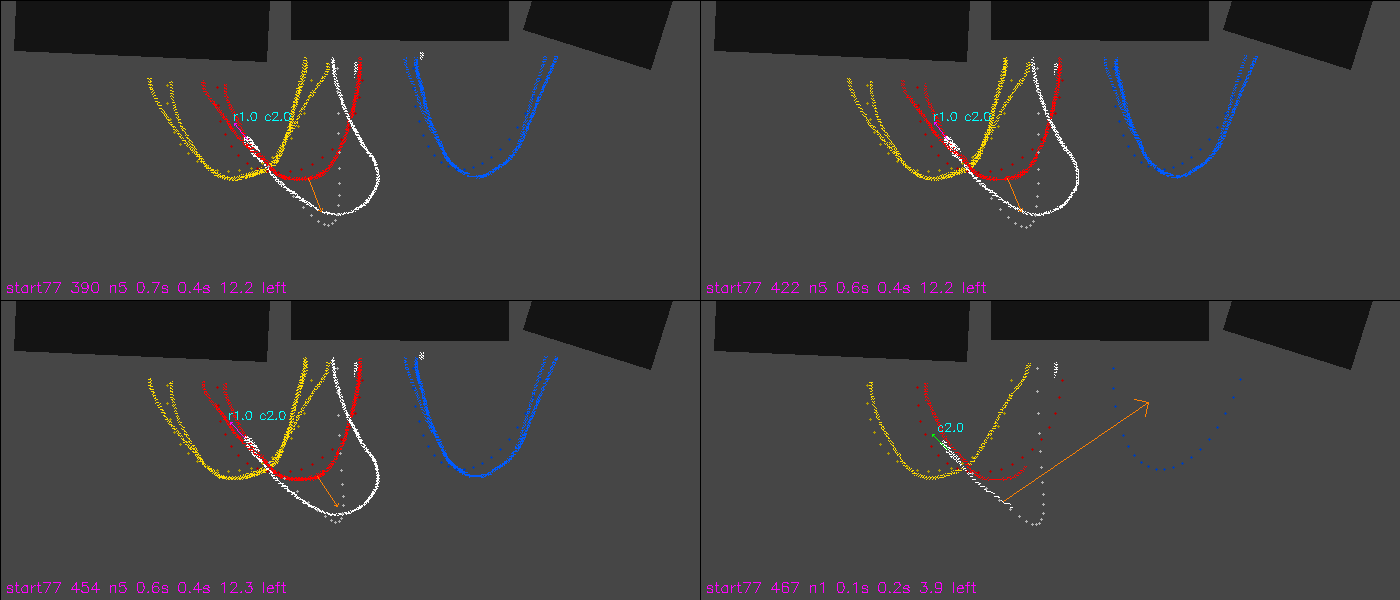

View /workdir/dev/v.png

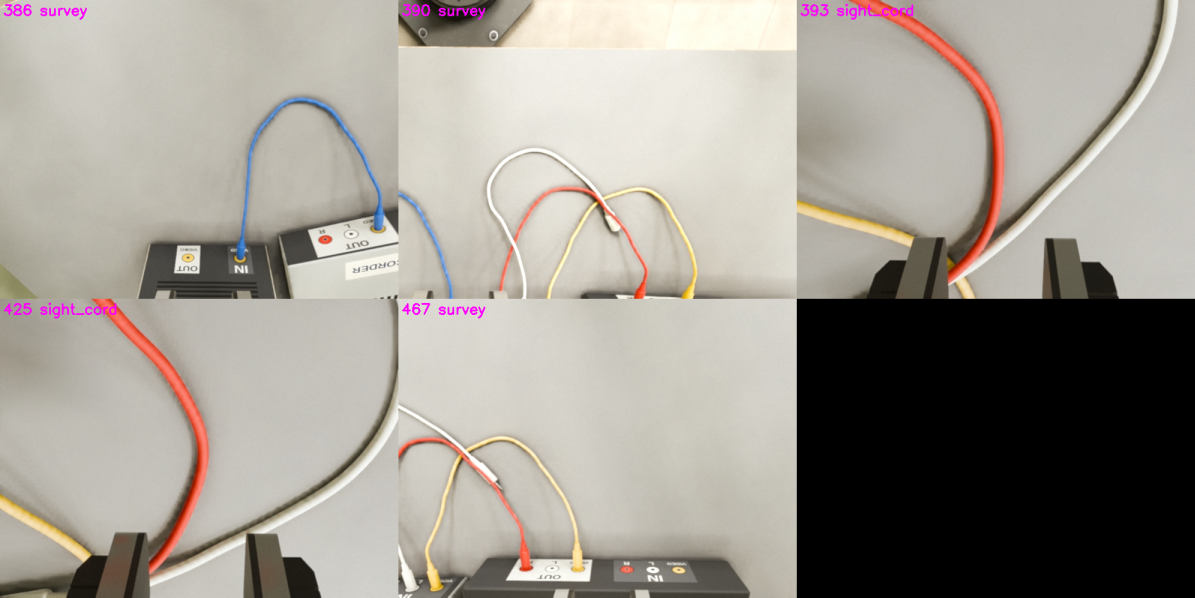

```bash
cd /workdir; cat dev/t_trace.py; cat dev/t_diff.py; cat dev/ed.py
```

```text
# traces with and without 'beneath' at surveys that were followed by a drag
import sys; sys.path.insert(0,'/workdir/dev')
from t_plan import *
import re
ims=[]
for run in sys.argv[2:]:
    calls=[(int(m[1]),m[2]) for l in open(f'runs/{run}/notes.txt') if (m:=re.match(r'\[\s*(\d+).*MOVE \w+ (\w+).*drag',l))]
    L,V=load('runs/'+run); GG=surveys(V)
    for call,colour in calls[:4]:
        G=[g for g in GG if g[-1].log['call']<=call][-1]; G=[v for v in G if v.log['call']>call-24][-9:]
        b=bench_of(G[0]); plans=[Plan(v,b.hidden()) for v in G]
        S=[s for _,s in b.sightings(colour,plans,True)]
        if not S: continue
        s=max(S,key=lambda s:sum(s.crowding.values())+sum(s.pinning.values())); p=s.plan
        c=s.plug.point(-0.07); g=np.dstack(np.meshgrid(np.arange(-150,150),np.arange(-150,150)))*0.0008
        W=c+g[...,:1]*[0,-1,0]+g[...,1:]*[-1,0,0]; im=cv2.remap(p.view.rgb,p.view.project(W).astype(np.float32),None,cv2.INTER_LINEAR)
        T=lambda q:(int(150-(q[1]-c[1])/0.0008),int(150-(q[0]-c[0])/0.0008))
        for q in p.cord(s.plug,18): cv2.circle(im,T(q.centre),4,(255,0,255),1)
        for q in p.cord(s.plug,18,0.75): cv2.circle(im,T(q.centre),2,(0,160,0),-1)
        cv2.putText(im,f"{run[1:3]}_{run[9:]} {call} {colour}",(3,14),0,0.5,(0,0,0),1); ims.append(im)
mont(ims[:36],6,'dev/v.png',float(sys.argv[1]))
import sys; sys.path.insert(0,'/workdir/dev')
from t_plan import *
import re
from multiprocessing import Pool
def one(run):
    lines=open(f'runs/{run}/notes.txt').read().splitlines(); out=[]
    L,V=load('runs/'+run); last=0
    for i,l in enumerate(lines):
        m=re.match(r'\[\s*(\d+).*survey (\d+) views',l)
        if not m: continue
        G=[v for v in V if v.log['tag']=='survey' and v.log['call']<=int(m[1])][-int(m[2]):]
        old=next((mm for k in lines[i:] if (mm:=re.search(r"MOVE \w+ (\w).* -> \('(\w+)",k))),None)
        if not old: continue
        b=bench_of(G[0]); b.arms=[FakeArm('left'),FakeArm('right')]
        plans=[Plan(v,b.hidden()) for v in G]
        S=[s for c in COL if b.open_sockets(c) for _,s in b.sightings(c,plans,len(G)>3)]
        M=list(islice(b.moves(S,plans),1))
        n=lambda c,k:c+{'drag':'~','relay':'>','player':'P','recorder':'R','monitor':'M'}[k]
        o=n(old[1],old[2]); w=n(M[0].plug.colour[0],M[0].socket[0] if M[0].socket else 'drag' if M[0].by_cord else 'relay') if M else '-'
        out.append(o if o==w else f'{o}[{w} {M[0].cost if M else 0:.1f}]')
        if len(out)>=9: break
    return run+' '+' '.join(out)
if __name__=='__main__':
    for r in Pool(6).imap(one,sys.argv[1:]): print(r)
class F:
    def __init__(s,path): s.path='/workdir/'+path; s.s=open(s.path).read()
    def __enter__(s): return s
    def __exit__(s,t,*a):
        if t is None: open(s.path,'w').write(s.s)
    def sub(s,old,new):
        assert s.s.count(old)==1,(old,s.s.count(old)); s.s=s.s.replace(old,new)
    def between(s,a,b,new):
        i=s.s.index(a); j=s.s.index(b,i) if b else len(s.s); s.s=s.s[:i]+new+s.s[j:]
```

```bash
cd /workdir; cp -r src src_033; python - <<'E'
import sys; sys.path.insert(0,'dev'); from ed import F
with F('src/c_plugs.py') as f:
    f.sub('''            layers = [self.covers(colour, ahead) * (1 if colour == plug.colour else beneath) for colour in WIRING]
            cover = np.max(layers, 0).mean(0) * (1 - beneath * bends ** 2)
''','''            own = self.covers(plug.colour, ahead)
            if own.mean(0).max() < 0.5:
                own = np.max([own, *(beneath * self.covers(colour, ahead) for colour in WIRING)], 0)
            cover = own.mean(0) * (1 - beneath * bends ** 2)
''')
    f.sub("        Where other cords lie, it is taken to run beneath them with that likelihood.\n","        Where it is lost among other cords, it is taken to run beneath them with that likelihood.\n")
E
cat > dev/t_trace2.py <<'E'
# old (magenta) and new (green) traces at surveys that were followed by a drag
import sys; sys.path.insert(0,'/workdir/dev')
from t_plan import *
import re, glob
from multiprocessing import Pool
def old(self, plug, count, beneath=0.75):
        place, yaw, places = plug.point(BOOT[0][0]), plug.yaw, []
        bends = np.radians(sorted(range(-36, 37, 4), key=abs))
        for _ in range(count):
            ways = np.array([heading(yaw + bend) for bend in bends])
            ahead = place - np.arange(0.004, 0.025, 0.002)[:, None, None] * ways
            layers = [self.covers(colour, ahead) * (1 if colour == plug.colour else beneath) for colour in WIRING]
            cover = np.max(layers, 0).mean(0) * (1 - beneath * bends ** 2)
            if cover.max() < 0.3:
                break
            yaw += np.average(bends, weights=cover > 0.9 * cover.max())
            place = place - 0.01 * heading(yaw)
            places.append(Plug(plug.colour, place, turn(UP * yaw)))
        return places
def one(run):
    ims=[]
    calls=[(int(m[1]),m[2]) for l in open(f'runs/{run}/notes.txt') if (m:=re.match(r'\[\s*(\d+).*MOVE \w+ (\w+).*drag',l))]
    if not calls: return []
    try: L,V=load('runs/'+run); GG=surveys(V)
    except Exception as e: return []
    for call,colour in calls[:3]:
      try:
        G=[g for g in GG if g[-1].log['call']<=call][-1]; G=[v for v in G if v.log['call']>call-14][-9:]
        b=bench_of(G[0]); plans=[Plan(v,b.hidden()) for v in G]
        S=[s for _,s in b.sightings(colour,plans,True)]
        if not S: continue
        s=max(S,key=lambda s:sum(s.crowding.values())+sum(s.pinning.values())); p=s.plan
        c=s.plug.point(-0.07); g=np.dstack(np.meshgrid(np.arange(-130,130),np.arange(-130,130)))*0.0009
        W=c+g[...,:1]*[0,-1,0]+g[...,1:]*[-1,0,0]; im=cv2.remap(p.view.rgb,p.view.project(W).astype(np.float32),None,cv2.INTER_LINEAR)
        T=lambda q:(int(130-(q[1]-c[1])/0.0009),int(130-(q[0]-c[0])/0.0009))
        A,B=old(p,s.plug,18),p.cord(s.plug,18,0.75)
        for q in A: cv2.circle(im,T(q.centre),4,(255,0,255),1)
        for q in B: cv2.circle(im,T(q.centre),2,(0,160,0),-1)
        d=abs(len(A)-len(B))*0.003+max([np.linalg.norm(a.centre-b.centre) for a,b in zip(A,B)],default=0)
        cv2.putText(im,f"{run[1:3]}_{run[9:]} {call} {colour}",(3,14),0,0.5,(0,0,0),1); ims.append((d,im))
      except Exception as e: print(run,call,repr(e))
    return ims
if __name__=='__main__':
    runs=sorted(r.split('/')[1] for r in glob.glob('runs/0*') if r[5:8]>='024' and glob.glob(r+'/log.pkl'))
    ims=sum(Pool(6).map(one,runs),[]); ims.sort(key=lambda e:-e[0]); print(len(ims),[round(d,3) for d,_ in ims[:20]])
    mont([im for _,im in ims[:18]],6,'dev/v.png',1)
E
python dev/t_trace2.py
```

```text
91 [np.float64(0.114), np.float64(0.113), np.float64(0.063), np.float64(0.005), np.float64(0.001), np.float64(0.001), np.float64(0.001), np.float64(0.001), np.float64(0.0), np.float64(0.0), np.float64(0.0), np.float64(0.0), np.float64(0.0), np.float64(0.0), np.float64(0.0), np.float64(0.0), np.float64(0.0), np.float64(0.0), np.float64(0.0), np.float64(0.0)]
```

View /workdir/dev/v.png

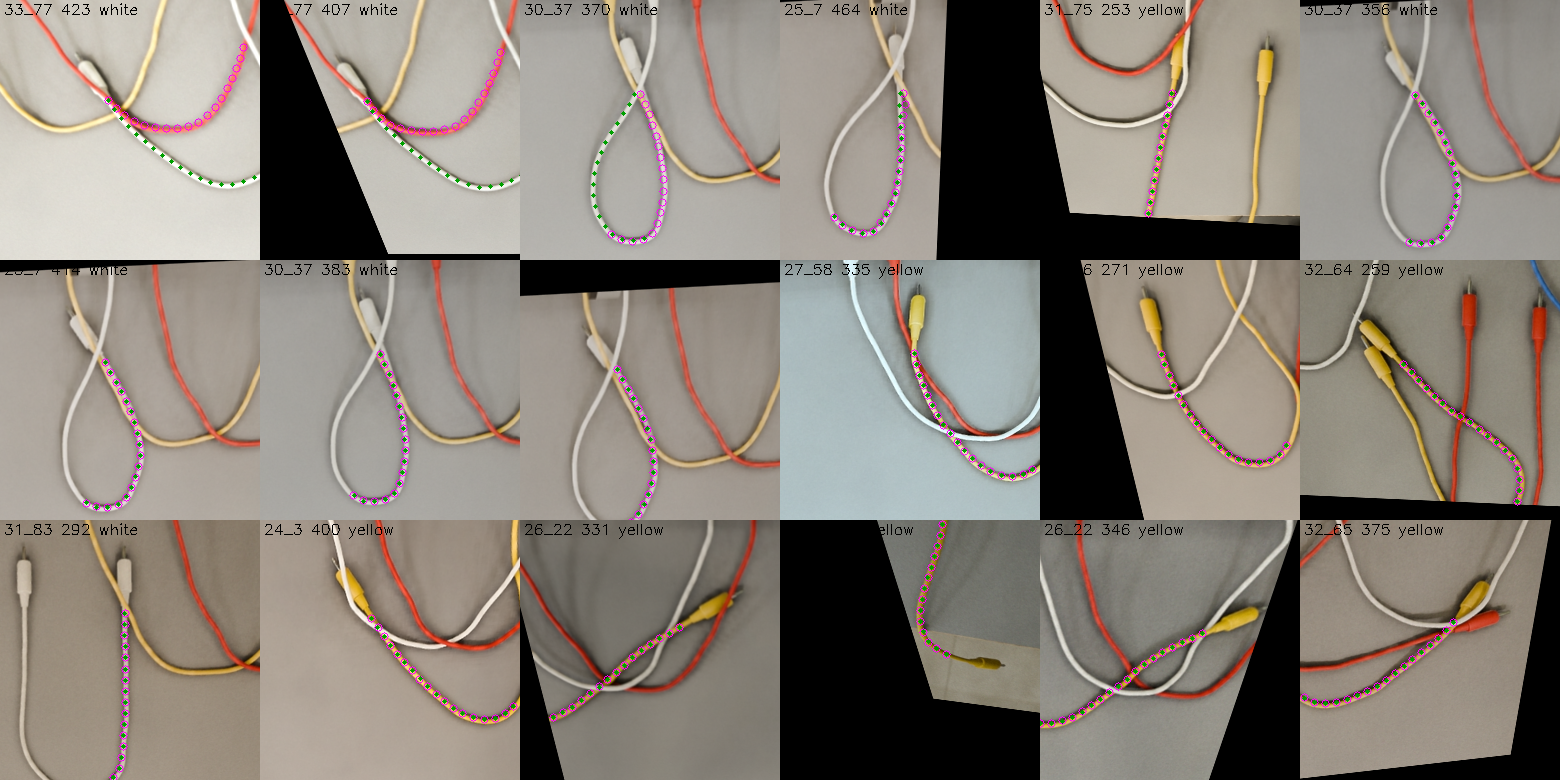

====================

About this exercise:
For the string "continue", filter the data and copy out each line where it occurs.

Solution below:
        if not S: continue
        if not m: continue
        if not old: continue
        if not S: continue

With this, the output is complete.